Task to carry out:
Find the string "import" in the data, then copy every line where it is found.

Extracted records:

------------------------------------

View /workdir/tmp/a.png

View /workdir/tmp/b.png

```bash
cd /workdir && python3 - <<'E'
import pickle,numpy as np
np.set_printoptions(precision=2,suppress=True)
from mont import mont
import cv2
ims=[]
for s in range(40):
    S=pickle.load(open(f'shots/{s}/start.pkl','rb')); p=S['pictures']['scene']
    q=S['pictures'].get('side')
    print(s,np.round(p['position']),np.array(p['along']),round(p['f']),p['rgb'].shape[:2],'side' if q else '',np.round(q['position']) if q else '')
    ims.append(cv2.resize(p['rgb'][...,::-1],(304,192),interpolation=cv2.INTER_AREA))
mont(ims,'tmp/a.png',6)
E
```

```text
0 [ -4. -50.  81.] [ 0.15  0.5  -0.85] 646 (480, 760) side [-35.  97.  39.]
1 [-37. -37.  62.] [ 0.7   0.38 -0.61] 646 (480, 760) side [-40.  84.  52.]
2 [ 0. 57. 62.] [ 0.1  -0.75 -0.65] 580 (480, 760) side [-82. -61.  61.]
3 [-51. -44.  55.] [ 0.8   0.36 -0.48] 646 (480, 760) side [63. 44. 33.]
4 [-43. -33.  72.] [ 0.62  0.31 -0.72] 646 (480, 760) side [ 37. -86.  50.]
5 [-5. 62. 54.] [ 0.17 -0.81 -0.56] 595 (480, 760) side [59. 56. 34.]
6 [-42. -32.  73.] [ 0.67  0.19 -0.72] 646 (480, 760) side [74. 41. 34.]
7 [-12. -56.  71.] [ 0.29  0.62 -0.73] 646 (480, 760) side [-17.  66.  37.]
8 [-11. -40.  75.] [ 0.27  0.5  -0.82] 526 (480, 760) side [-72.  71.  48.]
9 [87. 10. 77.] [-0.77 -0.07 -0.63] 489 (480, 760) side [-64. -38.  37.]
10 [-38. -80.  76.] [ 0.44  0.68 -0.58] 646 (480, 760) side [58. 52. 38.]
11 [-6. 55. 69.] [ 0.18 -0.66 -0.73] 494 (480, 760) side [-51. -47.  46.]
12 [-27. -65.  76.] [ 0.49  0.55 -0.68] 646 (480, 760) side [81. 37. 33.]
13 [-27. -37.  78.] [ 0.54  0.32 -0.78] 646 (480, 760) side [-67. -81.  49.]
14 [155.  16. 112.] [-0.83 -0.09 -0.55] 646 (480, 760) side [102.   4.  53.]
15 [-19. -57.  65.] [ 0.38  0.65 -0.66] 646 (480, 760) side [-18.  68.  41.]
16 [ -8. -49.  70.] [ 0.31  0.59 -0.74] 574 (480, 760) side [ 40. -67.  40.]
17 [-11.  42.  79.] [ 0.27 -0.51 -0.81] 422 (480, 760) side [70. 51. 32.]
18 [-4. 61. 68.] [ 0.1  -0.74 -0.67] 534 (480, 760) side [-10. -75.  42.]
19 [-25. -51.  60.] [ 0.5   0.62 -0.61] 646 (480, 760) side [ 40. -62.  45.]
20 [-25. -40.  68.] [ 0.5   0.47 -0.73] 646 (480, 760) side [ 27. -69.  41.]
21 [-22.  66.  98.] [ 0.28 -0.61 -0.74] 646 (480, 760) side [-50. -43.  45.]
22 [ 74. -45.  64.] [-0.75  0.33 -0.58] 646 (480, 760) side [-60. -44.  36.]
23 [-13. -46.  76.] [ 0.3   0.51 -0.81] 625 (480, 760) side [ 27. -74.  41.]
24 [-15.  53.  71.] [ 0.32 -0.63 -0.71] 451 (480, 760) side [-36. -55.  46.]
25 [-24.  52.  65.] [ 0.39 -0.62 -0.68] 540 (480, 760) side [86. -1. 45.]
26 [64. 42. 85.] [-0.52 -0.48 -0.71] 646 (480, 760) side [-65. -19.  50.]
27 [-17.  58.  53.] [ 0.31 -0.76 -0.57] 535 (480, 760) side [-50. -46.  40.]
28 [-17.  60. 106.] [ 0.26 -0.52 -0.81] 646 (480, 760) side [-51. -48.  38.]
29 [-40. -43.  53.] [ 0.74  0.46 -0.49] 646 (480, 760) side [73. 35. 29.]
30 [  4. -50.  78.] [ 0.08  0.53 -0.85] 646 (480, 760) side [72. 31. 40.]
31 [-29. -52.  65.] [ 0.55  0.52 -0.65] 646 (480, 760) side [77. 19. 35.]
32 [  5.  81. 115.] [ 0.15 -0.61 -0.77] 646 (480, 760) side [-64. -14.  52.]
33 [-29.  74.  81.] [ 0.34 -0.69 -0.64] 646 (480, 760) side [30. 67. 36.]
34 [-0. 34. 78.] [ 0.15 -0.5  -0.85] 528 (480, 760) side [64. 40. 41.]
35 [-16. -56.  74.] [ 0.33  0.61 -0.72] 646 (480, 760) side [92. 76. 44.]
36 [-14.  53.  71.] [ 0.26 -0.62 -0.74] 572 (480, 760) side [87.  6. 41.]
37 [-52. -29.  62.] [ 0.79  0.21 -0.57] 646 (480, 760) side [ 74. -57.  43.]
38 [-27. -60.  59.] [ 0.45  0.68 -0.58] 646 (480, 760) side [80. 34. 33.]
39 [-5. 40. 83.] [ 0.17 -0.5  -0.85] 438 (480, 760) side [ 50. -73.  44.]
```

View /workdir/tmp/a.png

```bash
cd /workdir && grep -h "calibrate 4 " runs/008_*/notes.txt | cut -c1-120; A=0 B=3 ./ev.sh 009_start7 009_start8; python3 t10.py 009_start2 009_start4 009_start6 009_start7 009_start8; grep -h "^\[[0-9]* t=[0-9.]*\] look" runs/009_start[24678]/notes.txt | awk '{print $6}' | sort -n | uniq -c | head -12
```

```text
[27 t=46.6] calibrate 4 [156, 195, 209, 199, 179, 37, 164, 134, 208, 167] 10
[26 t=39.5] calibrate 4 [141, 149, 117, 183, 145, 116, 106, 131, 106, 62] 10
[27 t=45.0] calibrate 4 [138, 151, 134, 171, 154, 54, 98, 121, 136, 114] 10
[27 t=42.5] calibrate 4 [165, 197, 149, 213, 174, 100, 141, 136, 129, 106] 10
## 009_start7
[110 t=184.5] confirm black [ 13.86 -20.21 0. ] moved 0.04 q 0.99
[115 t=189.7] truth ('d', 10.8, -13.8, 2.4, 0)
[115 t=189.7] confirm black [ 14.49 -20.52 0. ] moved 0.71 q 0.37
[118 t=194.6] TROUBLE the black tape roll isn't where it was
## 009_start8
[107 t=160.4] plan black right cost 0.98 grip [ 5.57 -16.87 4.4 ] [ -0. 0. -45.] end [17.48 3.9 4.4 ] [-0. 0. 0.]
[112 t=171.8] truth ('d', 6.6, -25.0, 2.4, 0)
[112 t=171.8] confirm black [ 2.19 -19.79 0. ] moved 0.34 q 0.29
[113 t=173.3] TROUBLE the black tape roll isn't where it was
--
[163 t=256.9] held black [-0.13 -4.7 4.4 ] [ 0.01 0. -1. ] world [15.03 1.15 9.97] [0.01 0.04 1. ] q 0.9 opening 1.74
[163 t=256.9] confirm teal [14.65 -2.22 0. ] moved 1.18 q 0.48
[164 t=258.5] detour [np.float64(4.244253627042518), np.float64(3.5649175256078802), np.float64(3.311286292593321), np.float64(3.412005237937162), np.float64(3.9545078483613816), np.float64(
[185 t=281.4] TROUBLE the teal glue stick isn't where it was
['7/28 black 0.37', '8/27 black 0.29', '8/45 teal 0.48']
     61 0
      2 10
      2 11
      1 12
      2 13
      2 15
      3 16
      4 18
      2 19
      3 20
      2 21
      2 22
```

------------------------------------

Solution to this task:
import pickle,numpy as np
from mont import mont
import cv2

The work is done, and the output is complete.